Depois que o pai já estava acomodado no leito, sedado e dormindo profundamente, retornei a São José do Ouro. Passando por Paim, cheguei na farmácia para informar que estava tudo bem e que ficaria aguardando a alta par buscá-lo, talvez no final da tarde do dia seguinte. Foi o que aconteceu. Por volta das 3 horas da tarde liguei para o hospital e estavam liberados. Imediatamente pedi licença aos colegas do Banco e saí mais cedo. Avisei a Neu e rumei de novo para Erexim, para encontrá-los no hospital.
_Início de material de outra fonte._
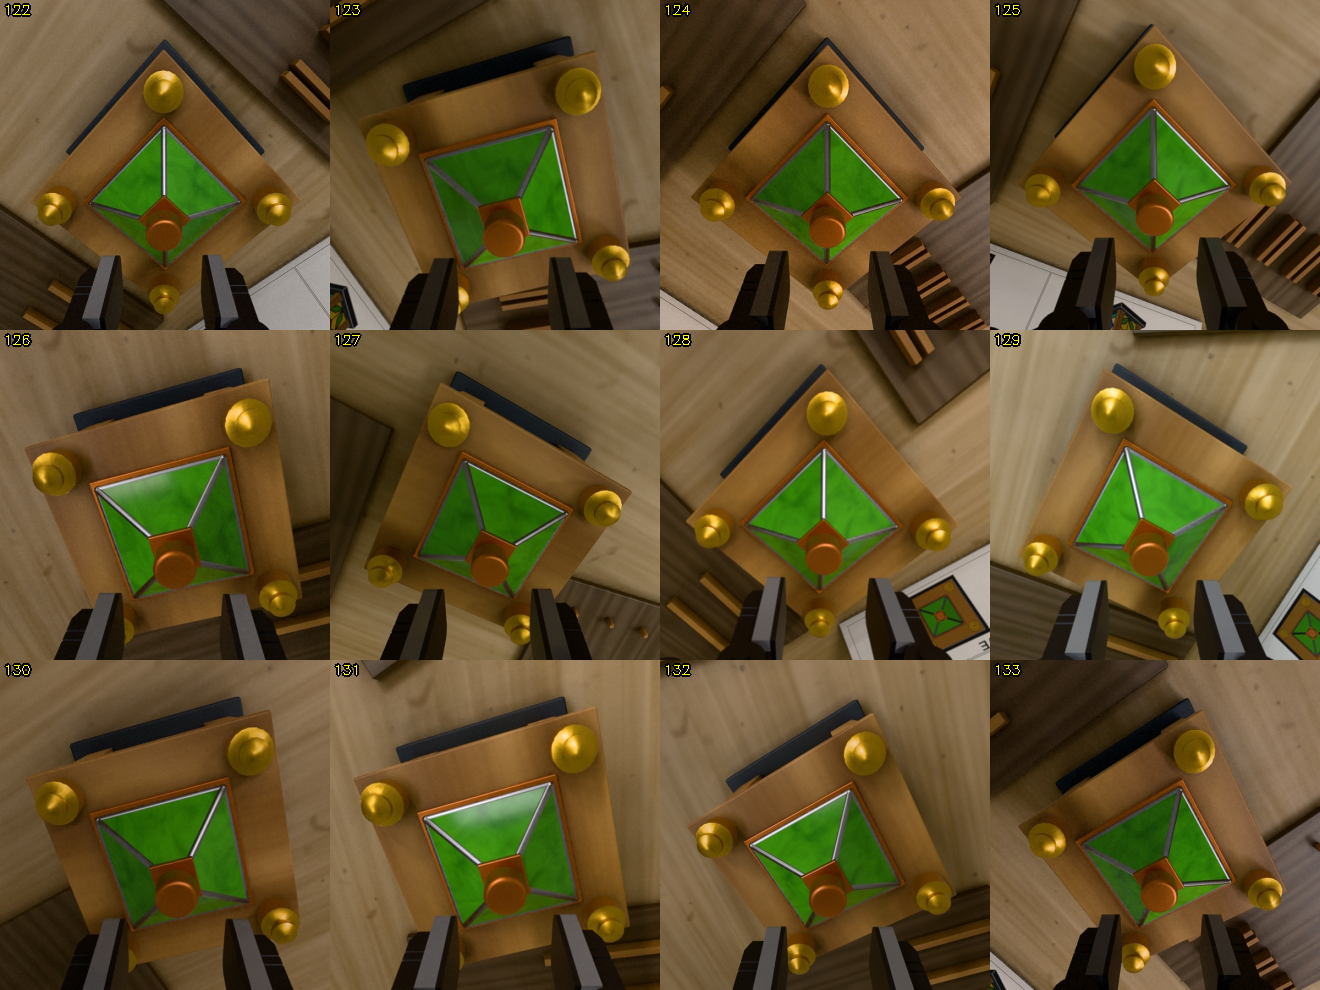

O pai já parecia bem melhor. Debilitado, é verdade. Falava com uma voz fraquinha e pausada, como quem ainda sente os efeitos da medicação. Movia-se com dificuldade. Faltavam-lhe as forças para sair do carro, tínhamos que ajudá-lo. Era o fígado canalizando suas funções para recuperar o “estrago” do procedimento e reiniciar gradativamente seu trabalho de filtragem e processamento da energia para o corpo.

Os dias seguintes seriam decisivos. Ele precisava repousar, alimentar-se bem, e aguardar que o corpo fizesse sua parte.

Deixei-os na farmácia e voltei para casa, desta vez satisfeito e esperançoso de que os nódulos pudessem finalmente ter sido eliminados, que o procedimento tivesse um sucesso maior do que o primeiro.

Interessante era ver o pai sempre me dar um abraço antes de me deixar ir, dizendo um “muito obrigado” que me soava estranho, porque no meu íntimo ele não deveria jamais agradecer. Eu é que devia algo a ele. Para mim, o que eu estava fazendo nada mais era do que uma obrigação de filho – tal qual ele fizera com o pai dele nos derradeiros anos do nono beppi, que morreu em 1974. Mas não houve uma única vez, durante o seu calvário de três anos, em que ele não me agradecesse depois de cada viagem.